Бердяев, когда в январе 1908 года приехал в Париж, еще не «вошел» в Церковь, но уже не «колебался между идеалом Мадонны и идеалом содомским», как недавно, объявлял себя «христианином», чему мы, за него, очень были рады. Мы стали ежедневно видаться, — у нас или у него. Сестра жены его (он приехал с женой) давно жила в Париже. Мы ее знали, она была замужем за Раппом, русским адвокатом, — эмигрантом ли — не помню.

Однако наши свиданья и новые разговоры с Бердяевым не ладились, и чем дальше — тем меньше. Всех лучше, добрее, я бы сказала — нежнее, — относился к нему Д. С. Д. Ф. ему почему-то не доверял, а может быть, его отталкивала неудержимая страсть Бердяева к полемике, даже в тех случаях, когда она была неуместна.

С женой Бердяева, Лидией Юдифовной, мы тоже часто видались, ее настроение я не понимала, слишком было оно у нее мрачное.
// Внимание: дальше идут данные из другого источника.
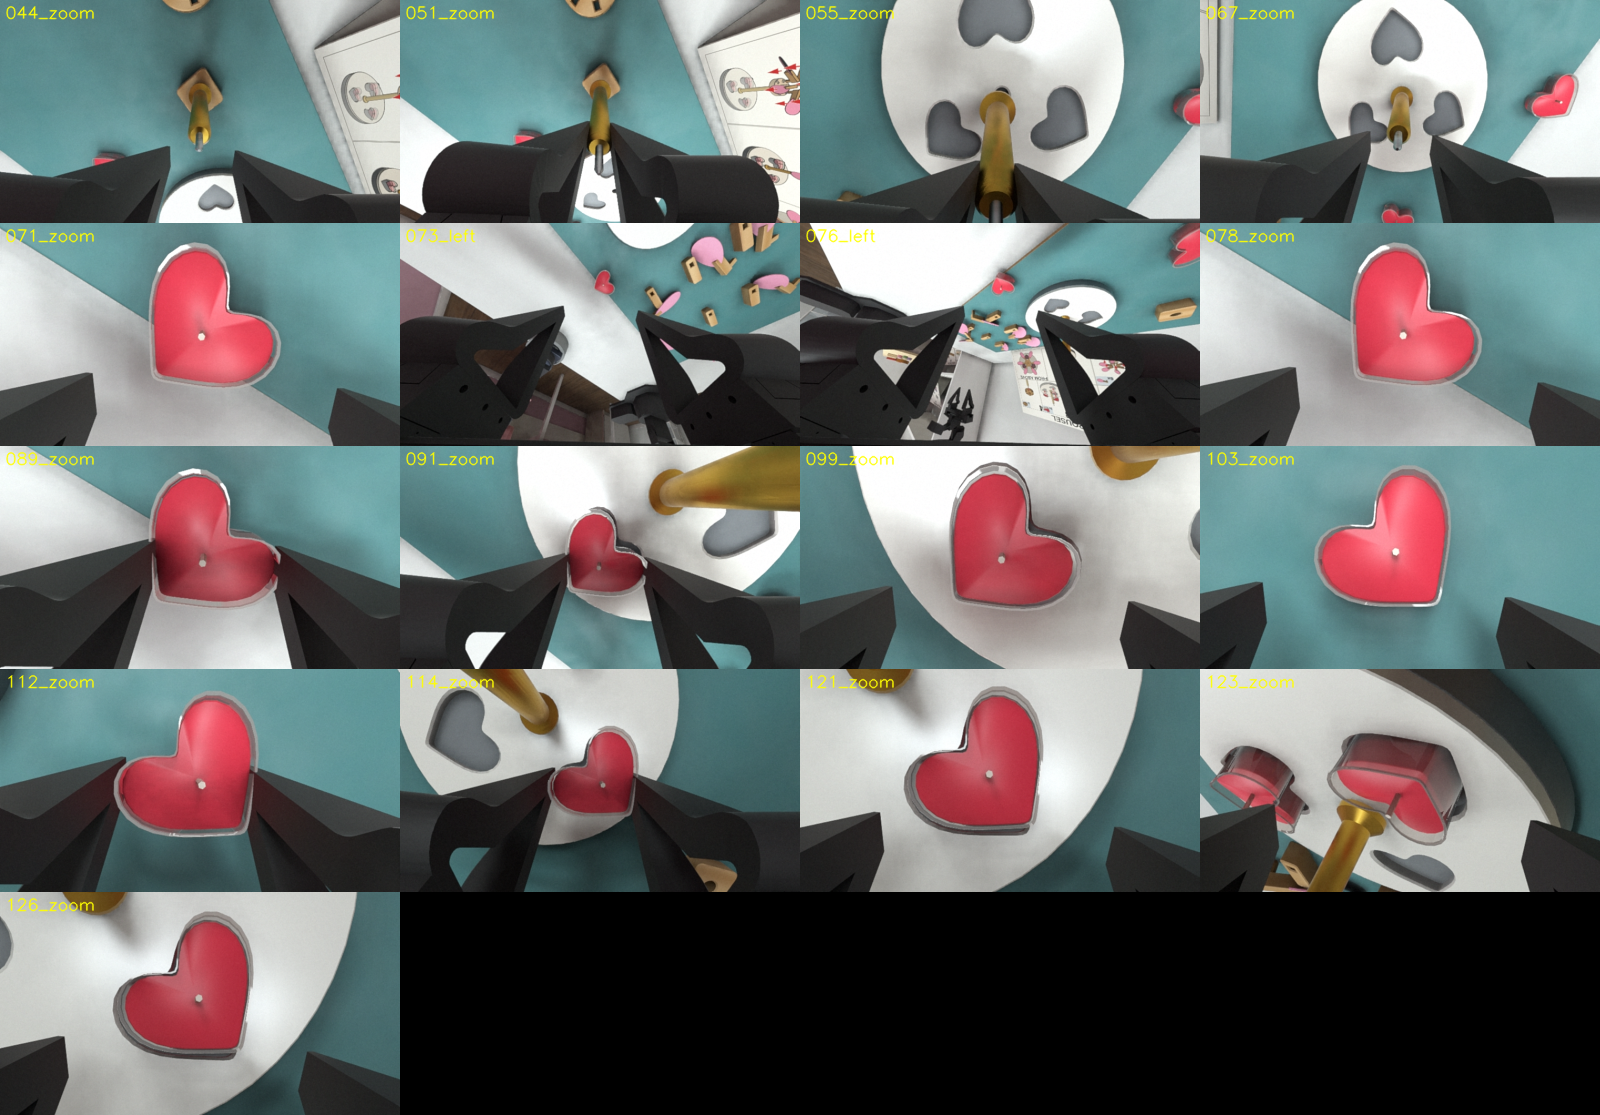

Так все и шло. Понемногу подготовляли мы наш отъезд в Россию, решив быть там не позже лета. Семнадцатого марта я получила письмо от моей сестры с известием, что С. Ив. Мережковский, отец Д. С., очень болен; а на другой день — телеграмму, что он скончался. Умер через 19 лет, день в день, после смерти жены, матери Д. С. Мы в Париже имели о нем сведения только от моих сестер, продолжавших сношения с ним и с братом Сергеем. От самого ж Сергея, да и ни от кого из своей семьи, Д. С. никаких писем не получал.

Я никогда толком не знала, но мне помнится, что за несколько лет до смерти С. Ив. Мережковский отделил детей, положив в банке на имя каждого сына по 80, кажется, тысяч (дочерям он, очевидно, дал что-то раньше, в виде приданого), но с каким-то условием, чуть ли не сохранение капитала неприкосновенным до его смерти. Повторяю, что в точности мне это неизвестно. Знаю только, что в России, в годы после нашего возвращения из Парижа, у Д. С. были деньги в банке, он их не трогал (так как мы хорошо зарабатывали именно в эти годы) и лишь малую часть истратил на покупку какого-то куска земли в любимом своем Крыму, но где не было еще ни дома, ничего. Все лишь предполагалось. Во время мартовской революции 17-го года кто-то посоветовал Д. С. перевести деньги за границу. Против этого восстал Д. Ф., считая такое дело не патриотичным и Д. С. недостойным. Больше речь об этом не поднималась, а в октябре банки были реквизированы и все навсегда пропало.